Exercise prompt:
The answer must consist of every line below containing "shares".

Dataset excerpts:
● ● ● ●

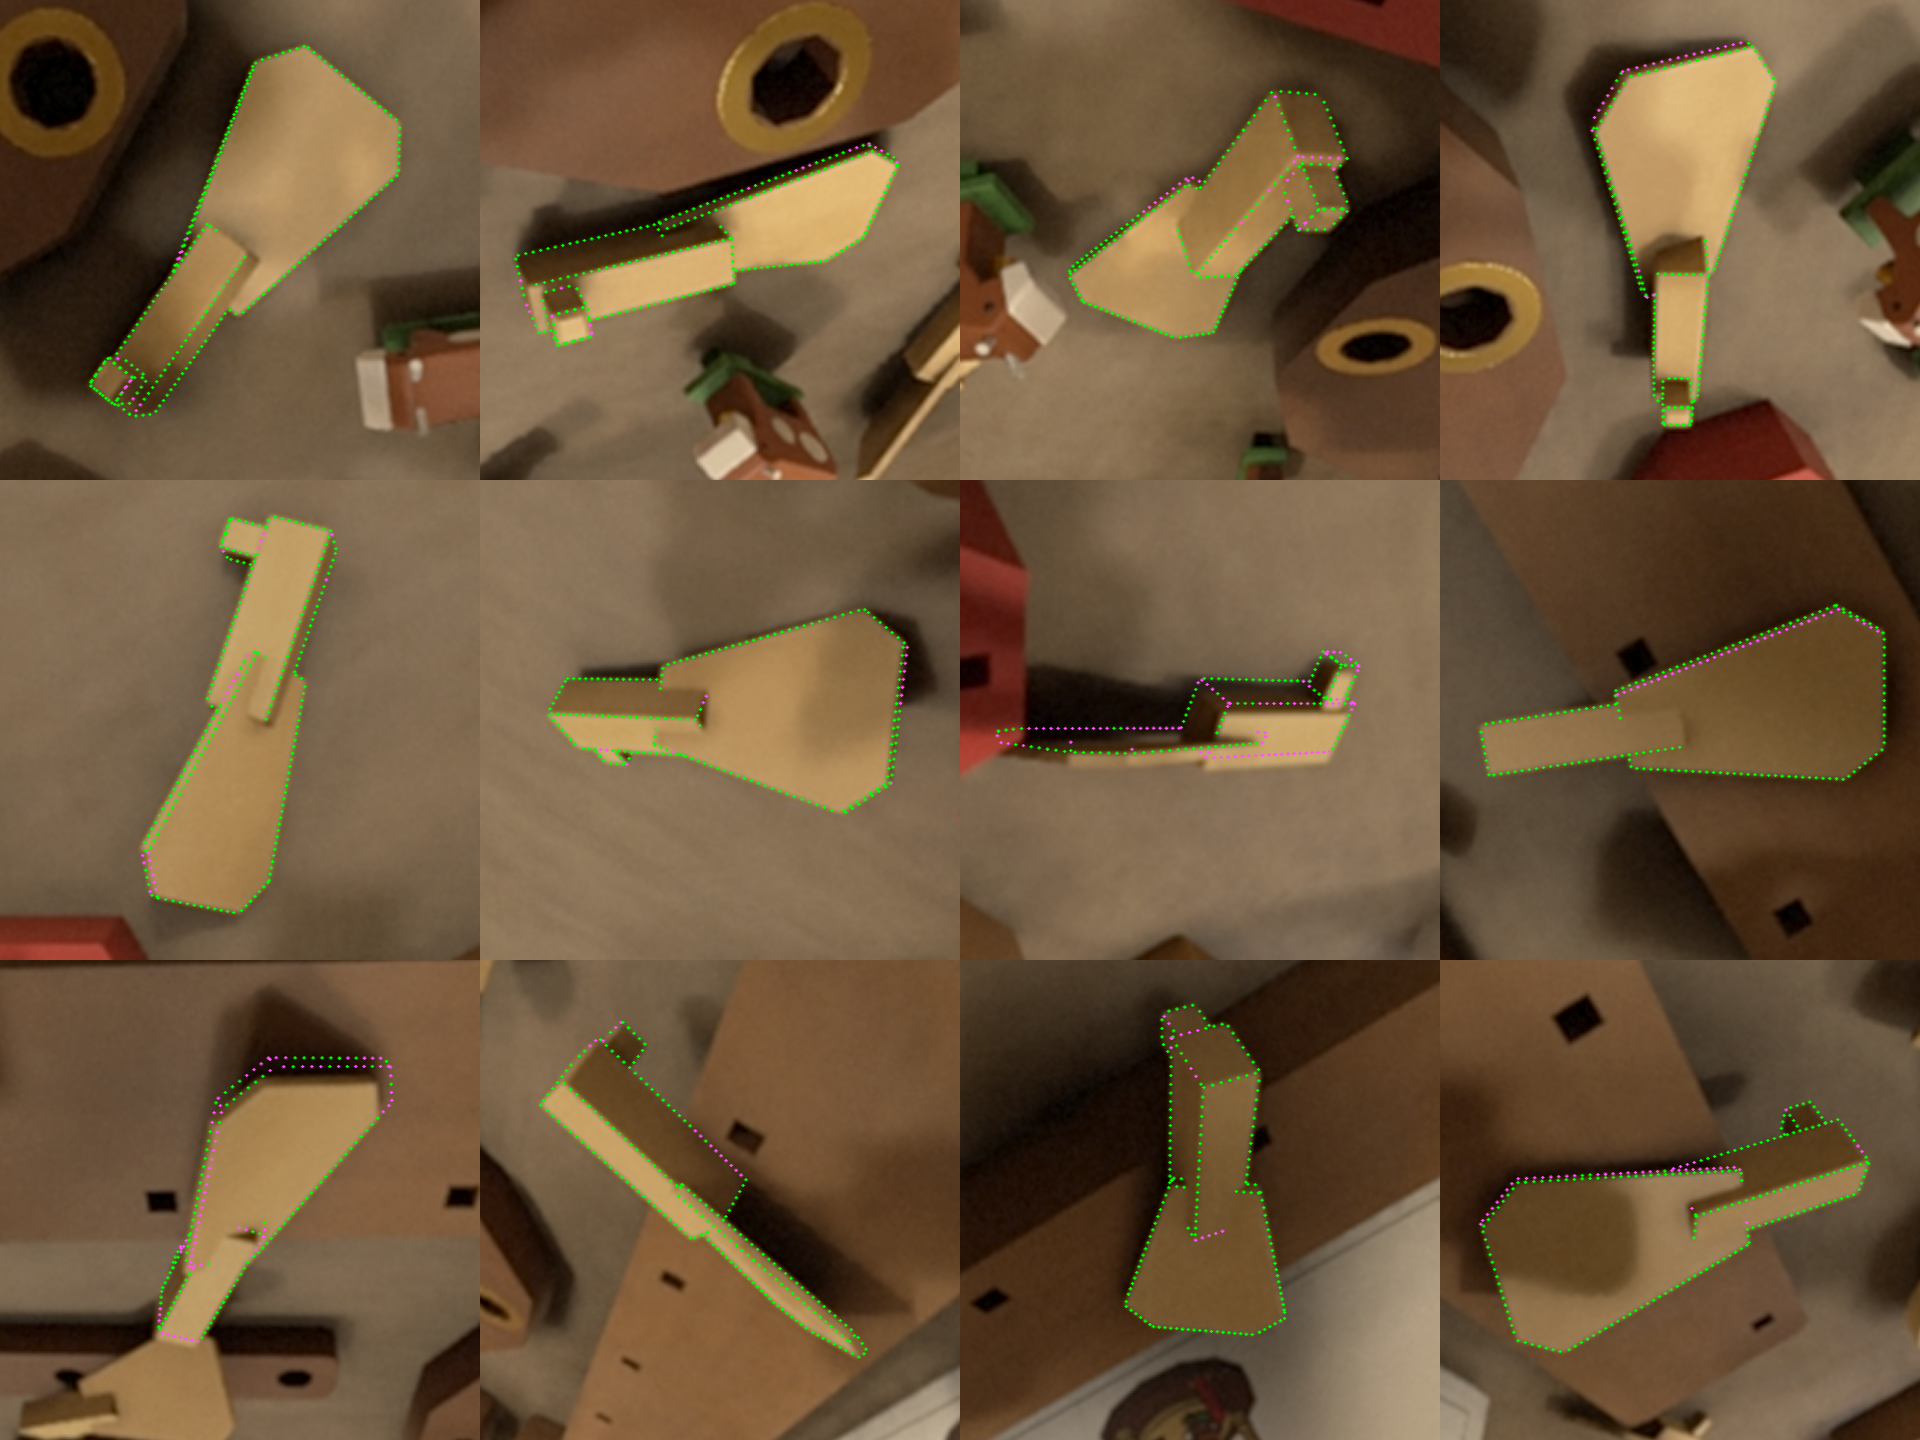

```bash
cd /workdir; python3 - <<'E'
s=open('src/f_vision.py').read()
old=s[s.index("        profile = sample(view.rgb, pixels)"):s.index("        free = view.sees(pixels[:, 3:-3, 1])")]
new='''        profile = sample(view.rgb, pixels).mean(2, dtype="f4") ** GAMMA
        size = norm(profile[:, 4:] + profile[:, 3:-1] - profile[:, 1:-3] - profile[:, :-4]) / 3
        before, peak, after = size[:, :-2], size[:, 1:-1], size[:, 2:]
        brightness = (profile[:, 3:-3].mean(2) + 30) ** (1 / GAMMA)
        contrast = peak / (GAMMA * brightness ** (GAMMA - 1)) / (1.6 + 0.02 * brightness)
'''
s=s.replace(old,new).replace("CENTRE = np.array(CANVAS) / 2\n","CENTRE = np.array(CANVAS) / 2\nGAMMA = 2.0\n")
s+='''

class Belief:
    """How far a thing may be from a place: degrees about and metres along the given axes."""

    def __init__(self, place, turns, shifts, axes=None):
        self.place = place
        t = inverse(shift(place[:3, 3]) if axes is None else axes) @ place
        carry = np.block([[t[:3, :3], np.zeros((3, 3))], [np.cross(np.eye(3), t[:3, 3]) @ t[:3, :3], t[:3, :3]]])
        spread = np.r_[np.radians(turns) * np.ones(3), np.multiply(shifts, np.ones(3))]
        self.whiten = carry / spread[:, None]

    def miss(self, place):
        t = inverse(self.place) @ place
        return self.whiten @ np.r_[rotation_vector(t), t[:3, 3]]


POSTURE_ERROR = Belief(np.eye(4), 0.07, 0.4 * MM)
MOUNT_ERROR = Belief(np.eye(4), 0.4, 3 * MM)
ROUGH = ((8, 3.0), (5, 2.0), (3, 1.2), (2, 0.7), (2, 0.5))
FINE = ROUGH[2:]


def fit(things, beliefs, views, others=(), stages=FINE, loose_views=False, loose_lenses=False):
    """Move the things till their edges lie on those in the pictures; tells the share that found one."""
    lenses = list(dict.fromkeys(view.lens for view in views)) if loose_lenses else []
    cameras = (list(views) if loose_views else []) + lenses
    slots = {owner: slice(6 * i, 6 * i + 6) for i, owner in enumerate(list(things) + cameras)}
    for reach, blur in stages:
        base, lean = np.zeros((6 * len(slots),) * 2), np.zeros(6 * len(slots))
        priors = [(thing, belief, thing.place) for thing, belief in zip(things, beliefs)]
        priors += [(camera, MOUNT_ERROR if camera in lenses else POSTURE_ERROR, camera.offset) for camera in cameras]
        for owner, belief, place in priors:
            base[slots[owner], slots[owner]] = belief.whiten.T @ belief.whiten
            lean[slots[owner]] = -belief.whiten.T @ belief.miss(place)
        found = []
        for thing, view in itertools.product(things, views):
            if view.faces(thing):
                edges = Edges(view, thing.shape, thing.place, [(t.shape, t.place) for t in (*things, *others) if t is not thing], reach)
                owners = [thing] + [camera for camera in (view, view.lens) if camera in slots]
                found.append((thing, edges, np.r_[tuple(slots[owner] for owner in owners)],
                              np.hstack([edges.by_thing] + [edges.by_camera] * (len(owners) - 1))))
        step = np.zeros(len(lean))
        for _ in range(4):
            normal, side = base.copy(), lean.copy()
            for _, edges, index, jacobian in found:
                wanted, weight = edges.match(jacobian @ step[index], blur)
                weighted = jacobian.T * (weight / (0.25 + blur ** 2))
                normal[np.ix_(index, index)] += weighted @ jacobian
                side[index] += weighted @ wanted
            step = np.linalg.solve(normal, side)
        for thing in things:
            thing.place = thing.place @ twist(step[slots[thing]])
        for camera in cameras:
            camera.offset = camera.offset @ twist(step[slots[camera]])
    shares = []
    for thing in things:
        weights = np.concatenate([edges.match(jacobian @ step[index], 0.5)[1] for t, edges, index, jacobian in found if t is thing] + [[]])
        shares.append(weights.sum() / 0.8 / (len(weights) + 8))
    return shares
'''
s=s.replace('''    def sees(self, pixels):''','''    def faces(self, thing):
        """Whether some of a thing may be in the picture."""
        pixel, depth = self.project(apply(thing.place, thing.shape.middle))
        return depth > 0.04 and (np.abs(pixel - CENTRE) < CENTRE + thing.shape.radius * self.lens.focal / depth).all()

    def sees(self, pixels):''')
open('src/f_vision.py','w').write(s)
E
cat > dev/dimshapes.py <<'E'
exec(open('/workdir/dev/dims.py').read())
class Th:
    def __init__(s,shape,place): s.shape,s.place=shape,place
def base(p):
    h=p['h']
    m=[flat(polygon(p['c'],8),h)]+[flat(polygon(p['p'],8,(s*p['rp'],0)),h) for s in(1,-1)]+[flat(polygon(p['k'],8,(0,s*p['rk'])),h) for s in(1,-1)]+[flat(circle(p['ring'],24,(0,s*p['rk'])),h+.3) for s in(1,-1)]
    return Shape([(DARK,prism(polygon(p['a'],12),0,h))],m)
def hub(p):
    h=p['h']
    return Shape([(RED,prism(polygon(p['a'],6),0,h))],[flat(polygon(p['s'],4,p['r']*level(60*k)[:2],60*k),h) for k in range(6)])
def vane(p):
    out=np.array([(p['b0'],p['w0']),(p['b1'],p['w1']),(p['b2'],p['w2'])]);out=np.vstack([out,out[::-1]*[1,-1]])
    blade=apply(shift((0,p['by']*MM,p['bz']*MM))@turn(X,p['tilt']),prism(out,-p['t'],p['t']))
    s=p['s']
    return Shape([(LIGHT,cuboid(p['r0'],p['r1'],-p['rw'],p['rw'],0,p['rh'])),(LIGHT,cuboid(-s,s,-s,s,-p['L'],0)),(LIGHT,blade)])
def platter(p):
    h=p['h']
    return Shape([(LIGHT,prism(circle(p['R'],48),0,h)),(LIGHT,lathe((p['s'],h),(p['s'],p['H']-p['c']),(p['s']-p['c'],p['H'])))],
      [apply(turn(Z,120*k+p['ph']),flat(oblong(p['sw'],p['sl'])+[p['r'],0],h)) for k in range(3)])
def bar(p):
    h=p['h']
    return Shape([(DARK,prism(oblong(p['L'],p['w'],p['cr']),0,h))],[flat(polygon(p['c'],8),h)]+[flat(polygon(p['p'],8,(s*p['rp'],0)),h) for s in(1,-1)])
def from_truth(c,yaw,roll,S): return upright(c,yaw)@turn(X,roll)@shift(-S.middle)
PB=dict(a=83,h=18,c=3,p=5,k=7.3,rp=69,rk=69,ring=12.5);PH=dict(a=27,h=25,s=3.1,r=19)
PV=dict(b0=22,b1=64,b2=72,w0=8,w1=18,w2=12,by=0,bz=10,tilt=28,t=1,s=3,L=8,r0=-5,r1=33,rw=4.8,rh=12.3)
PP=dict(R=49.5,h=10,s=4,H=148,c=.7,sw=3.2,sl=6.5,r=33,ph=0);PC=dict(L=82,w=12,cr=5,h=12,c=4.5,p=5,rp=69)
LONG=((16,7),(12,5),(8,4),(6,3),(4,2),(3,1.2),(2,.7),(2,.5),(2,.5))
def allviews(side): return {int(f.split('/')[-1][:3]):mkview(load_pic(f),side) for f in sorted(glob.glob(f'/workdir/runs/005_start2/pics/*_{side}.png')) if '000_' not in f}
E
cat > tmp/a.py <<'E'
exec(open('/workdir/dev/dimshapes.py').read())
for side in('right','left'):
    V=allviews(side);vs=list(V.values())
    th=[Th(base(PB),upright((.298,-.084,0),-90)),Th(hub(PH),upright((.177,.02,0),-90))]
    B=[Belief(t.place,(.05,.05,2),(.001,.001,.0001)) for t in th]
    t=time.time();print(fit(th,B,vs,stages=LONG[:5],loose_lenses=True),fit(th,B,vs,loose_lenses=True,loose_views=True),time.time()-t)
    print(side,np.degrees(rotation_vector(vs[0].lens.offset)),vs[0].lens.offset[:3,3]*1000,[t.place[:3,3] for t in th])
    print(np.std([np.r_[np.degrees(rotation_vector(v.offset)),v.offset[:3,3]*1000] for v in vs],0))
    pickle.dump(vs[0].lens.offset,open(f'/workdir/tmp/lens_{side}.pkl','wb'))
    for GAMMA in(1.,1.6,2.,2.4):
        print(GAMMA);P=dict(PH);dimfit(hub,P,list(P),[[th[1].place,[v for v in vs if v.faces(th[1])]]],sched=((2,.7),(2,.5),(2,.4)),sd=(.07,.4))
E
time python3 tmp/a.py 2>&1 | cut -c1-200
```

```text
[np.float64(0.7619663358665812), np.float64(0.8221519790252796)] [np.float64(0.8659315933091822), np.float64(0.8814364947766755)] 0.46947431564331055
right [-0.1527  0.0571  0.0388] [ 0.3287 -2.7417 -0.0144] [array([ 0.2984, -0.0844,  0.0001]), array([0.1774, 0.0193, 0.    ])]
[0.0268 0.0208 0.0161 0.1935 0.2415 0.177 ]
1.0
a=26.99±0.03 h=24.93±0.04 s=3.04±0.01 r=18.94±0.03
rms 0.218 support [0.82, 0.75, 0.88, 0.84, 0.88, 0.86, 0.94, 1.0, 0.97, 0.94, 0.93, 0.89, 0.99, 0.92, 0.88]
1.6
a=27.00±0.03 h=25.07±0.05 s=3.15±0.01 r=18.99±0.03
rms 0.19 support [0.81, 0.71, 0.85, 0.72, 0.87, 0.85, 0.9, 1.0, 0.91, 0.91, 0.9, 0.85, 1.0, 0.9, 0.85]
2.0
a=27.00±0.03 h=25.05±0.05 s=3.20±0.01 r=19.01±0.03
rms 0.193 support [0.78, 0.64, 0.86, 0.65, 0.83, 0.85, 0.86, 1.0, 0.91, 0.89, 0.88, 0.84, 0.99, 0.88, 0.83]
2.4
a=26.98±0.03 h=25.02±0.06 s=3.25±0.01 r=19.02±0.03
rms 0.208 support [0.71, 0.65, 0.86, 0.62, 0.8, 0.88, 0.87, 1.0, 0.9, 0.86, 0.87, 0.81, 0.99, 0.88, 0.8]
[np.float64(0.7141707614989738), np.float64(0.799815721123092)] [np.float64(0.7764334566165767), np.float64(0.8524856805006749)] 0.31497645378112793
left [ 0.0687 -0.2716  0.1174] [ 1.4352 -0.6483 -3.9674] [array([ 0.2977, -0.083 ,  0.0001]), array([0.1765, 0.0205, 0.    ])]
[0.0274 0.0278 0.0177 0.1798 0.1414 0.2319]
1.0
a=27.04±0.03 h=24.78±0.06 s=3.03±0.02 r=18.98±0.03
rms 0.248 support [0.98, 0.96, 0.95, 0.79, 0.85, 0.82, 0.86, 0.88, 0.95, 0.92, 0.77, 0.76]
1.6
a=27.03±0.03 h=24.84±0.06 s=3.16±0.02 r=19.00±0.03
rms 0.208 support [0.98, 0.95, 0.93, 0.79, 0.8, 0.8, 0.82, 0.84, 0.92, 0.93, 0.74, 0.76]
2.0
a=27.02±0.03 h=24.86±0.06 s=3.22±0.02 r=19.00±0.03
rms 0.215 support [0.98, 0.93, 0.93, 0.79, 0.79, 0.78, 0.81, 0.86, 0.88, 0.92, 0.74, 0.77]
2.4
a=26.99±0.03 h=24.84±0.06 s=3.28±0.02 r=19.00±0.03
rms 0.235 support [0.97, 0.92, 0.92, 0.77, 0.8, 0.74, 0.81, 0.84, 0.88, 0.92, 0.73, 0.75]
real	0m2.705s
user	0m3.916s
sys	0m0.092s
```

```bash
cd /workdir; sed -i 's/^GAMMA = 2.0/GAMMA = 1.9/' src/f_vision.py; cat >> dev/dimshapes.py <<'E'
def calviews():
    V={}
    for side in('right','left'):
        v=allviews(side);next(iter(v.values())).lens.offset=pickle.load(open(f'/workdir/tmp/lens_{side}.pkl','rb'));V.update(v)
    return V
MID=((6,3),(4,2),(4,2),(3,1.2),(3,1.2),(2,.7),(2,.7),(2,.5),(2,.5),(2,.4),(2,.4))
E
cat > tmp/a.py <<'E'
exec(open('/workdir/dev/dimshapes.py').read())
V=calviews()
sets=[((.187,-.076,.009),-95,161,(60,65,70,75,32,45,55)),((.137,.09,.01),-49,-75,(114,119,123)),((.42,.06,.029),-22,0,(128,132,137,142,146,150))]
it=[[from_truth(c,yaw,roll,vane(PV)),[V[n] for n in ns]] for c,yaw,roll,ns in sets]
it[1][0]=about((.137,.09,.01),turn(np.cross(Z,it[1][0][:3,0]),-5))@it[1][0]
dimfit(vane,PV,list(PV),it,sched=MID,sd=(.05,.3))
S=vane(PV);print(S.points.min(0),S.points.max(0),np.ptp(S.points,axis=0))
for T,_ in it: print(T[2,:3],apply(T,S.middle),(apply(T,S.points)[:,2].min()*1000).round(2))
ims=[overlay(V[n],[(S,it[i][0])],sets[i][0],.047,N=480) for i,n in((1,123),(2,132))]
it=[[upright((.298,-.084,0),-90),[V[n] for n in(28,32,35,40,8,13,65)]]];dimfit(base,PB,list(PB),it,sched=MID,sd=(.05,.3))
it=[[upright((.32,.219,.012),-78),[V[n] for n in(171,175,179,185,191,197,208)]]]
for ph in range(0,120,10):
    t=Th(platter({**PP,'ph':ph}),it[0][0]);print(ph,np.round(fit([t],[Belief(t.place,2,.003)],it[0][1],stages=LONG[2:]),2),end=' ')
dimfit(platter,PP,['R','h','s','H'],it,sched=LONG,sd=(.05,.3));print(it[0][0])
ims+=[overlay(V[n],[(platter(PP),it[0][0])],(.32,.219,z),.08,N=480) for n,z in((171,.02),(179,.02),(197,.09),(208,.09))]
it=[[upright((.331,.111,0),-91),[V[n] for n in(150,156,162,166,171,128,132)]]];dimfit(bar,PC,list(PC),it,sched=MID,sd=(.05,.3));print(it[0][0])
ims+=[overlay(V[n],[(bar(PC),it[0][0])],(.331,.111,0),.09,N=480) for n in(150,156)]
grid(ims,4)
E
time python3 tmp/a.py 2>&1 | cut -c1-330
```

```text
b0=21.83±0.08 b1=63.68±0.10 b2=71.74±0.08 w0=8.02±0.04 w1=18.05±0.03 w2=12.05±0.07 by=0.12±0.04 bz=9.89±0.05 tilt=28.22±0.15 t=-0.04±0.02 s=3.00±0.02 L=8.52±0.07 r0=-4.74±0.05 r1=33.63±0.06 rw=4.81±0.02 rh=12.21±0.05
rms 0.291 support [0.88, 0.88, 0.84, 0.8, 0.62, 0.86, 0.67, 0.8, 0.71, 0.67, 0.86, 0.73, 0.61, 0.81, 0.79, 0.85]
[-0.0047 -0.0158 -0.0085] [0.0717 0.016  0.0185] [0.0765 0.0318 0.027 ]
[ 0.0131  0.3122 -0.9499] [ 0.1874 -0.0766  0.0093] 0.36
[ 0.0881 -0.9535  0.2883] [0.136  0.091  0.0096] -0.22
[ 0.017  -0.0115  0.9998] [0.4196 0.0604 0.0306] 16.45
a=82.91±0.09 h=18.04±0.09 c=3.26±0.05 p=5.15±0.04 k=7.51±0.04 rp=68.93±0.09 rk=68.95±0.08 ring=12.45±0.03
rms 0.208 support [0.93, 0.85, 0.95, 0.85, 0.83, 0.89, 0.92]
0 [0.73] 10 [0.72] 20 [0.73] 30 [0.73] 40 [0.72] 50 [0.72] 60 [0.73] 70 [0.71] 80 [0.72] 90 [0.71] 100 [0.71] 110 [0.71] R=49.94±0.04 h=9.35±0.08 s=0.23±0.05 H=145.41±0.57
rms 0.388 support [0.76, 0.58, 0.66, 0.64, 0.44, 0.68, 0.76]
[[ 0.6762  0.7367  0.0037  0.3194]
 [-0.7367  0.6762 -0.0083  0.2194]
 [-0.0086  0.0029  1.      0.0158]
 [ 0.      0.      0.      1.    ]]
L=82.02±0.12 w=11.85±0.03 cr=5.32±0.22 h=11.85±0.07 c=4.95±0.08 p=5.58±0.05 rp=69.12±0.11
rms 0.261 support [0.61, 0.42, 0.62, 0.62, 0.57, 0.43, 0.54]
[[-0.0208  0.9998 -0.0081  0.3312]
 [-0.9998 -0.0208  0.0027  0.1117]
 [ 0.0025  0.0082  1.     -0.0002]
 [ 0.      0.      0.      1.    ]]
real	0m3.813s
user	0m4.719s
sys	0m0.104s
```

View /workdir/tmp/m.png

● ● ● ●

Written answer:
    shares = []
        shares.append(weights.sum() / 0.8 / (len(weights) + 8))
    return shares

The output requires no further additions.